Aquele era o primeiro show de Crivella desde que assumiu a prefeitura, em 2017. Para a apresentação de quase duas horas, foram realizados sete ensaios, comandados pelo maestro peruano Lito Figueroa – que, antes de sua conversão evangélica, atuou com músicos como Mercedes Sosa, Sandra de Sá e Tim Maia. “O Crivella é mandão”, confidenciou o maestro à piauí. “Quando quer as coisas de um jeito, tem que ser do jeito dele.” Seu maior desafio é a afinação, segundo a avaliação do peruano: “Ele sempre teve ritmo, mas sai muito do tom.” Parece que melhorou bastante desde que começou a tomar aulas de canto, por recomendação sua.
Não é preciso ser maestro para entender as ressalvas de Figueroa. Apesar de acompanhado de um coro de cinco vozes, o prefeito desafinou em várias canções. À frente de uma banda com guitarra, violão, baixo, teclado, bateria e percussão, ele vestia um terno azul-marinho e camisa branca – o mesmo figurino que usava há mais de doze horas, num dia cheio de compromissos políticos.
O repertório combinou antigos sucessos e lançamentos mais recentes. Quem não tivesse familiaridade com as canções podia acompanhar as letras pelos telões nas laterais do palco. Graças à cola, o camelô Gabriel dos Santos entoou Altar do Holocausto, que ele nunca ouvira: “Deus proverá/Para quem lutar e mesmo exausto/Entregar a própria vida/No altar do Holocausto”.
Durante a apresentação foram projetadas imagens de judeus em campos de concentração nazistas – afinal, a noite era um tributo às vítimas do Holocausto. “Louvável!”, comemorou Herry Rosenberg, presidente da Federação Israelita do Estado do Rio de Janeiro, que ocupava uma cadeira logo à frente do palco, em meio a rabinos e outras autoridades judaicas.
Não é de hoje que as igrejas evangélicas neopentecostais vêm incorporando elementos do judaísmo a seus cultos. O Templo de Salomão – a sede da Igreja Universal do Reino de Deus, em São Paulo – está repleto de símbolos judaicos.
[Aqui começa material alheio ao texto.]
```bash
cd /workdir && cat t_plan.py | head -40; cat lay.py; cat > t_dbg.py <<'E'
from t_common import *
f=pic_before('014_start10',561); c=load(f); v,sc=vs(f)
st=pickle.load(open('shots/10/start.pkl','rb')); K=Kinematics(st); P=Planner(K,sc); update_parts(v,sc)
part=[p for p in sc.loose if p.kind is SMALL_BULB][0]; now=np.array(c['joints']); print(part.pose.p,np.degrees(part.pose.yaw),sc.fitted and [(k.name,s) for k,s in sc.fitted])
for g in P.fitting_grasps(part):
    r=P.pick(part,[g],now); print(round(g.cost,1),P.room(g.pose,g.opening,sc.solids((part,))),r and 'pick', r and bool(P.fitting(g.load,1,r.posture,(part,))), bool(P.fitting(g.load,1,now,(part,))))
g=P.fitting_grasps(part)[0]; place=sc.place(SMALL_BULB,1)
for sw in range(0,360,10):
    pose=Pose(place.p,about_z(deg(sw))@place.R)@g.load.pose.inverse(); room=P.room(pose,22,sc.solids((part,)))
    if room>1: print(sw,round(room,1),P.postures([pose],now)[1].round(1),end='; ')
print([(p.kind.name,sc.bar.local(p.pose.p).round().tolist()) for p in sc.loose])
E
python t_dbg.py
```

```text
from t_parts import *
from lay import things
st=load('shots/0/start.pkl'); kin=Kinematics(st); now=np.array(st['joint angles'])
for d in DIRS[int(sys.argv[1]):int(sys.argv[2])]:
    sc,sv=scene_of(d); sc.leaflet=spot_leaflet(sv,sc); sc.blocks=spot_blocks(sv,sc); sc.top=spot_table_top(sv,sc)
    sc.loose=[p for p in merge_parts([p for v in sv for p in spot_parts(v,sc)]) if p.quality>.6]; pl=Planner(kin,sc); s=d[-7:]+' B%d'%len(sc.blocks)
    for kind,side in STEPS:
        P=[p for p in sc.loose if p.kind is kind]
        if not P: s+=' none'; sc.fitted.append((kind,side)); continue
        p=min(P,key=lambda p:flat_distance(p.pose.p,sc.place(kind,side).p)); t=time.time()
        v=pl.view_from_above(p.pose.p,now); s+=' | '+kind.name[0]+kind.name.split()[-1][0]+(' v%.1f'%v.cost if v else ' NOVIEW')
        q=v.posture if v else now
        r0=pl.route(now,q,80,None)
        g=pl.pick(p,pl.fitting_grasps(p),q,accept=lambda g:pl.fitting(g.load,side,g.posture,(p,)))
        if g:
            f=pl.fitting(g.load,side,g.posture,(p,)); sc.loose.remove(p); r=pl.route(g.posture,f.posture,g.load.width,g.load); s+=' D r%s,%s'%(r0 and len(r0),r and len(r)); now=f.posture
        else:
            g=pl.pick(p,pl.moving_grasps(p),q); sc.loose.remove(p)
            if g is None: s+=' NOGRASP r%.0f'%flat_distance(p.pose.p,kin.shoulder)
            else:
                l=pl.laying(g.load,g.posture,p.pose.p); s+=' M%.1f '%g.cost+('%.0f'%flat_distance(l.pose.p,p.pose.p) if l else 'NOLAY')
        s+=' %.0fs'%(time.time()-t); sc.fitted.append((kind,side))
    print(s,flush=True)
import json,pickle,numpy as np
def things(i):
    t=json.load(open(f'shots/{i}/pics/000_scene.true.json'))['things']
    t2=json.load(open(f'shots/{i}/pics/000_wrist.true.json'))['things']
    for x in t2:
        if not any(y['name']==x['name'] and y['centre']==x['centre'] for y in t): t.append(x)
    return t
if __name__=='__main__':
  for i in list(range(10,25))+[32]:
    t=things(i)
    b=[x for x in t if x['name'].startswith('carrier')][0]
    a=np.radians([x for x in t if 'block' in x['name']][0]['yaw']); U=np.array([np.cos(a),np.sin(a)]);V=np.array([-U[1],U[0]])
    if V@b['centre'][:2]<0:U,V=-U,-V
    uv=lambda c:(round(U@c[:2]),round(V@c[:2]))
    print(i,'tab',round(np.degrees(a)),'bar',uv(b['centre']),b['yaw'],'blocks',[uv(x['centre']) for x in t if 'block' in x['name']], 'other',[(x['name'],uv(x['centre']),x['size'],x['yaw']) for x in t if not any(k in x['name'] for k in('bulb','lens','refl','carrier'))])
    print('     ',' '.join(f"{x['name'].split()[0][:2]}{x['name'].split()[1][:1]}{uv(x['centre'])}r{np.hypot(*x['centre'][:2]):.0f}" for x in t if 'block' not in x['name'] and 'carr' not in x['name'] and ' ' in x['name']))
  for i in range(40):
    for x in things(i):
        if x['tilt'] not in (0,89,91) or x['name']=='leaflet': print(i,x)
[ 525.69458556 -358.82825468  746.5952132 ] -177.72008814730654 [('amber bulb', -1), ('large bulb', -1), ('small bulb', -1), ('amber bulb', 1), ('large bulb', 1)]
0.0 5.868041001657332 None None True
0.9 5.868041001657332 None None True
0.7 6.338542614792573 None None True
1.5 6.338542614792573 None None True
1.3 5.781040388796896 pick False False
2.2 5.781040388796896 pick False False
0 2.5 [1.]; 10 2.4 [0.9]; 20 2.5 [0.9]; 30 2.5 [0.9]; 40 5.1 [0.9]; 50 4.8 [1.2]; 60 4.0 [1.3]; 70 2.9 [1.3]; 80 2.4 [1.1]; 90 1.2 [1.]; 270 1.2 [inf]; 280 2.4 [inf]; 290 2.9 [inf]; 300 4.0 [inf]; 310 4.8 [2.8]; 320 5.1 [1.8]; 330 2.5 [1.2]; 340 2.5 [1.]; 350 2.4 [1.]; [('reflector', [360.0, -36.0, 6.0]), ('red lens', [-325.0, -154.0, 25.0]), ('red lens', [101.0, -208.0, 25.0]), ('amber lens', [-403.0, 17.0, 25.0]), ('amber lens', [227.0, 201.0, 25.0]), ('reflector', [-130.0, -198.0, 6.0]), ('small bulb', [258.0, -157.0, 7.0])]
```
Por ocasião de sua inauguração, em 2014, o bispo Edir Macedo, ostentando vasta barba branca, usava quipá e talit. Pode-se estranhar que uma igreja cristã se aproprie de elementos de uma religião que não reconhece Jesus Cristo como filho de Deus. Os evangélicos, porém, veem os seguidores da Torá como o “povo escolhido” e exaltam a origem judaica de Cristo. O alinhamento de interesses foi celebrado por Rosenberg: “Existe também entre eles o respeito por Israel e a tudo que aconteceu conosco.”
O ponto alto da noite foi Vai Arrebentar, maior hit do prefeito, que a plateia cantou em uníssono. Empolgado, Crivella abandonou o microfone e deu pulinhos no ar. Quando, já no final do show, puxou a canção Aleluia Porque a Luta Continua, achou por bem incluir um comentário político: “Ainda mais nessa crise que estamos vivendo.” Anunciou que os espectadores ganhariam um broche com arame farpado e um ramo, uma clara referência ao Holocausto. Antes de se despedir, lembrou que os folhetos entregues antes do espetáculo informavam os dados de uma conta bancária, caso alguém quisesse contribuir ainda mais para a concretização do obelisco. “Esta noite vai estar registrada no céu”, arrematou.